PHYSIOLOGY OF TRANSPLANTED HEART



  • The transplanted heart is initially completely denervated. Cardiac denervation has several important clinical implications:



    • Patients exhibit a faster resting heart rate (usually between 95 to 110 bpm)


    • Many patients will not experience angina. Typical presentations of ischemia include congestive heart failure, myocardial infarction, or sudden death.


    • Drugs that act through the autonomic nervous system (e.g., atropine) will have little to no effect on a transplanted heart.


IMMUNOSUPPRESSION


General Principles



  • The risk of rejection is highest immediately after transplantation and decreases over time. Most rejection episodes occur during the first year; therefore, immunosuppression is highest during this time.


  • The goal of immunosuppression is to use the lowest doses of drugs to prevent rejection while minimizing toxicities (particularly renal insufficiency) and immunosuppression-related complications (infection and cancer).


Induction Therapy



  • Currently, induction is used by 50% of transplant centers to provide a period of intense immunosuppression in the early (first 6 months) posttransplant period, when the risk of rejection is highest.


  • Advantages: Decreases the incidence of rejection during the first 6 months, allows delayed initiation of nephrotoxic immunosuppressive drugs in patients with compromised renal function after surgery


  • Disadvantages: May simply be shifting rejection to the late period (6-12 months) after transplantation; may increase the risk of infection and malignancy


  • Agents used for induction include



    • Cytolytic agents are antibodies that result in near complete depletion of T-lymphocytes (OKT3, Thymoglobulin)


    • Interleukin-2 receptor antagonists are antibodies that inhibit IL-2 mediated proliferation of activated T-lymphocytes (daclizumab, basiliximab).


Maintenance Immunosuppression

Most maintenance protocols employ a two- to three-drug regimen with no more than one agent from each class to avoid overlapping toxicities (see Table 11-2).

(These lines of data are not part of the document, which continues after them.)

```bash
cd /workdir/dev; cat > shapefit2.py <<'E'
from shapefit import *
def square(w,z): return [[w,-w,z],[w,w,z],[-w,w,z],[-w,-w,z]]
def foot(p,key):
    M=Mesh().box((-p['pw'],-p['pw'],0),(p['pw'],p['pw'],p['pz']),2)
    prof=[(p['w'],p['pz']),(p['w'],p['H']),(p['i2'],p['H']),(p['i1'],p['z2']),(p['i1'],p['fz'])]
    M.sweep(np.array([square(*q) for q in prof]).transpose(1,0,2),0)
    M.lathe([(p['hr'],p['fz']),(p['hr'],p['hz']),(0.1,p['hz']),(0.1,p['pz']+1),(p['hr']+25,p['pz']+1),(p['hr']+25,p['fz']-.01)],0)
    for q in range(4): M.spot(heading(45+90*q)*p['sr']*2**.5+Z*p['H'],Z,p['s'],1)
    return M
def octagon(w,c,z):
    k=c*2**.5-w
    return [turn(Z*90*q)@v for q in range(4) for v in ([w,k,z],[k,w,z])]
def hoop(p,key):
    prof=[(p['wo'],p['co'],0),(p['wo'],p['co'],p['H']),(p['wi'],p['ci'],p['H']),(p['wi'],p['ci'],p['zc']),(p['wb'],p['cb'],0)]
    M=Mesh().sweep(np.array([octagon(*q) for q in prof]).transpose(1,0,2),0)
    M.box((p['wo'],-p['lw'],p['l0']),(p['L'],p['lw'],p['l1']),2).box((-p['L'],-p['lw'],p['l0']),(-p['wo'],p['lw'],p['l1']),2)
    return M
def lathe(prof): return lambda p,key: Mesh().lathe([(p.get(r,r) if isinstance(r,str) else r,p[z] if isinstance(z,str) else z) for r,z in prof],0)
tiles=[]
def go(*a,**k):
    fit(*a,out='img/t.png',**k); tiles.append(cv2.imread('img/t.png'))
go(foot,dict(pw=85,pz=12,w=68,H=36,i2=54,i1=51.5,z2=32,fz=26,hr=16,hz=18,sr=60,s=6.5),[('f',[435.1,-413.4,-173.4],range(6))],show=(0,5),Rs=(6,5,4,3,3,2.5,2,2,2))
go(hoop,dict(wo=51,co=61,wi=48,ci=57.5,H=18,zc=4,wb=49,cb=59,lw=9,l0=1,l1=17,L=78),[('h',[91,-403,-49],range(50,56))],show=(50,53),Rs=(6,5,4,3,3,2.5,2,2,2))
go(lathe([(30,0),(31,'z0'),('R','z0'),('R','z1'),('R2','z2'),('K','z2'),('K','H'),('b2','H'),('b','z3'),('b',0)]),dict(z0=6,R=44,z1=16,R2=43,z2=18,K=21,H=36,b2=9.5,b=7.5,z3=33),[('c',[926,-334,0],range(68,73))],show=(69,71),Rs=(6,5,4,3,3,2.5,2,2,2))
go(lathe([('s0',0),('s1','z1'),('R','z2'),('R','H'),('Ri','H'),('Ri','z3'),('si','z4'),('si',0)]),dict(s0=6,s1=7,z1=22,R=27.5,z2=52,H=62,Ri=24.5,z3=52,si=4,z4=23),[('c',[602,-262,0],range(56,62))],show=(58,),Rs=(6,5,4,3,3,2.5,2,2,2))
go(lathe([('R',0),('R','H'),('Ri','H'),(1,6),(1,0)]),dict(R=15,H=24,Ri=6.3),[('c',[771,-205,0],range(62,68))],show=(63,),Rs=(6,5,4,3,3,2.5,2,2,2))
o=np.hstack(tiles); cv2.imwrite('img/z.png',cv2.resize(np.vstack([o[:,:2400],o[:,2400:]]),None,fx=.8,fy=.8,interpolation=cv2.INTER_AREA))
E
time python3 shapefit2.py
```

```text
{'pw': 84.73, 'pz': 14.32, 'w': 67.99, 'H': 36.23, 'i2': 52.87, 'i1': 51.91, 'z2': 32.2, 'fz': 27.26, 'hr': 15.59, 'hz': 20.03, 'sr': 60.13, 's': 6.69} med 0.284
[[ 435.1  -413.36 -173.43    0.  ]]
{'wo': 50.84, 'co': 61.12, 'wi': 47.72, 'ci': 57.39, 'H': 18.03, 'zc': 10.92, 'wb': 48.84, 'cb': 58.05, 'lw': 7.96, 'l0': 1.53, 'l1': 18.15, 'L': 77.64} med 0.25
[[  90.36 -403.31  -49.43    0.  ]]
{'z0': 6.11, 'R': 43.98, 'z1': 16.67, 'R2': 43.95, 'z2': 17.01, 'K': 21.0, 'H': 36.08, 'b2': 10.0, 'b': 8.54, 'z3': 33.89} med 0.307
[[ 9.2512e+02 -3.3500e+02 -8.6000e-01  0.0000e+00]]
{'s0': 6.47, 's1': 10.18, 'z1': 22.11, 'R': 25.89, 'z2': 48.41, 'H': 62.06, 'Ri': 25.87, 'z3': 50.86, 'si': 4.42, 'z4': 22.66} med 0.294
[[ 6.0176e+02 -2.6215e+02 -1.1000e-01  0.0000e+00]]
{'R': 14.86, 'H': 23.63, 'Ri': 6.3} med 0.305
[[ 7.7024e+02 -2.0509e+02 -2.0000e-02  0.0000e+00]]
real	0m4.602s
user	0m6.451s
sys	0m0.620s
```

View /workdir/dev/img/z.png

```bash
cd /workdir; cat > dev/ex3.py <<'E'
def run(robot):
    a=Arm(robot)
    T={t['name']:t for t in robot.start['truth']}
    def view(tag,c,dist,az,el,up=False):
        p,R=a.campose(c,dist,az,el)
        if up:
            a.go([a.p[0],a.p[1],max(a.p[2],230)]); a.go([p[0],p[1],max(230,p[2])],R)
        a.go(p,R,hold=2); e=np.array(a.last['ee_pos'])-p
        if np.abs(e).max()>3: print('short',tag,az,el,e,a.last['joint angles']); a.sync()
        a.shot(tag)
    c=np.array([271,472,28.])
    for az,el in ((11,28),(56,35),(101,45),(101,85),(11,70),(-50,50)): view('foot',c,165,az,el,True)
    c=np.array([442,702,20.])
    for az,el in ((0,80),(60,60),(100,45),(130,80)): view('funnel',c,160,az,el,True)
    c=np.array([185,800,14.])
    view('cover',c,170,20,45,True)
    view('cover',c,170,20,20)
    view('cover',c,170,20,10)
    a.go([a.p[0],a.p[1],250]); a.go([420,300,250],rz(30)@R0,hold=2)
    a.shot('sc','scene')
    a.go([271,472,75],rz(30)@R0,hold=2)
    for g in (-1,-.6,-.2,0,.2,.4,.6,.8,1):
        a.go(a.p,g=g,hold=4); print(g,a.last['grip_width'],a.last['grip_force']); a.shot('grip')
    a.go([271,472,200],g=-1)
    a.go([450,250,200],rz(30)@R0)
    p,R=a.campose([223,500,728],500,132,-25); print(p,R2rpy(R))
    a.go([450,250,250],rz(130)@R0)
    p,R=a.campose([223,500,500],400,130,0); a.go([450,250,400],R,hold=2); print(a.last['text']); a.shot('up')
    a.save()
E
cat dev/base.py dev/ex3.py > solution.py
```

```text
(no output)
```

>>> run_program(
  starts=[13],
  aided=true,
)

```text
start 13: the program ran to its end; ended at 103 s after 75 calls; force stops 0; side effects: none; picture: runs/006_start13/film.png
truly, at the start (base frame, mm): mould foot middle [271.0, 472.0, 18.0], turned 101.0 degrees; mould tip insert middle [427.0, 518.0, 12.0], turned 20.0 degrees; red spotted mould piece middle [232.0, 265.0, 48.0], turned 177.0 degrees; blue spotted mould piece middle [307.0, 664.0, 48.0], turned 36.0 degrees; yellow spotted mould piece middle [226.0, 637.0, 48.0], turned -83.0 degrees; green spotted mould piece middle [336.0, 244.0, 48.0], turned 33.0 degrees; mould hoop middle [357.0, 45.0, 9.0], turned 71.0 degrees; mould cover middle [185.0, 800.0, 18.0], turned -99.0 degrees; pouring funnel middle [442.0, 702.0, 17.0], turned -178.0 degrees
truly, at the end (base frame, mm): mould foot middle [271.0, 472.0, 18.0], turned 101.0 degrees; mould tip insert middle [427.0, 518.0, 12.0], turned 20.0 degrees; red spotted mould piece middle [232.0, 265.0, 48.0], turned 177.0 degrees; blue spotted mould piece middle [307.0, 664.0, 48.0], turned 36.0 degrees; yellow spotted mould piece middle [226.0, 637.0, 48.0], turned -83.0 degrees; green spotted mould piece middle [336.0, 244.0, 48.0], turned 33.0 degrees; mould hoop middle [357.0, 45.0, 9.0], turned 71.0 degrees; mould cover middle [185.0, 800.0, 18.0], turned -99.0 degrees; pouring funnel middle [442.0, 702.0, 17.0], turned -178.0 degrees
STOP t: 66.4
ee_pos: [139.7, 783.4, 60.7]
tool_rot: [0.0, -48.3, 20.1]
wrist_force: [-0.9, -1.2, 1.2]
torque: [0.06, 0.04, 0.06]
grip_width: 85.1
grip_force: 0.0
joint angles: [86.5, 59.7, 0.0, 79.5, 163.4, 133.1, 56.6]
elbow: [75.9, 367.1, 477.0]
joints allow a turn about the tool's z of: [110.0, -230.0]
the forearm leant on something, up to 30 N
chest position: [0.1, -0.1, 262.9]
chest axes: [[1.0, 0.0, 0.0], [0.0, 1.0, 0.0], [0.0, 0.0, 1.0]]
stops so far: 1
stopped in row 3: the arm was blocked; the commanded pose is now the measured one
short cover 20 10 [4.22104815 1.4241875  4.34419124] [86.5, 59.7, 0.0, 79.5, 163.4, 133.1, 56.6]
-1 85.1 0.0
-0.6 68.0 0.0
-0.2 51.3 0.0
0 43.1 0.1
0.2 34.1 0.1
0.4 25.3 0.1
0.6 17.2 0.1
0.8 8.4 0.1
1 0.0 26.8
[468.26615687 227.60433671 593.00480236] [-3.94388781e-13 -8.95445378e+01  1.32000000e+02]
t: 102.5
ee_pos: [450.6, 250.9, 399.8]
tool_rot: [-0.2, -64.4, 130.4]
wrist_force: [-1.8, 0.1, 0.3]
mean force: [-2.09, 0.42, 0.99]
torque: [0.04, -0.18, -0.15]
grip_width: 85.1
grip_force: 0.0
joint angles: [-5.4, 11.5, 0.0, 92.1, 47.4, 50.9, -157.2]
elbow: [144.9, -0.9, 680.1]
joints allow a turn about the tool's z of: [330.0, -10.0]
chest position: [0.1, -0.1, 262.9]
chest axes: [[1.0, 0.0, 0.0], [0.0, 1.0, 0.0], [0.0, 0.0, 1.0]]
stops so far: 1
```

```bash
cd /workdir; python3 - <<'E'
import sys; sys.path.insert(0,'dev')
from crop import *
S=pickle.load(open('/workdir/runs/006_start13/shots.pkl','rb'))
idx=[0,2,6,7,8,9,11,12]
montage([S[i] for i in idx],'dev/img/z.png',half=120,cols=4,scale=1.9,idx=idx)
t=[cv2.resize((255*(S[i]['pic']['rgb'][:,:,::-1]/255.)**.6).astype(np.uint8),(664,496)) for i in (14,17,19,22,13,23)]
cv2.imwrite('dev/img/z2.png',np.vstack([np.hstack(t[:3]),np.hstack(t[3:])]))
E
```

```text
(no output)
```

The dosing, target drug levels, and side effect profile of each agent is shown in Table 11-3.









TABLE 11-2 Typical immunosuppressive regimens

































Era


Pre-1980s


Typical


CAV


Renal sparing


Calcineurin inhibitor



Cyclosporine or tacrolimus


Cyclosporine or tacrolimus



Antiproliferative agent


Imuran


Mycophenolate mofetil



Mycophenolate mofetil


mTOR inhibitor




Sirolimus


Sirolimus


Corticosteroids


Prednisone (lifelong)


Prednisone (first 6-12 mo)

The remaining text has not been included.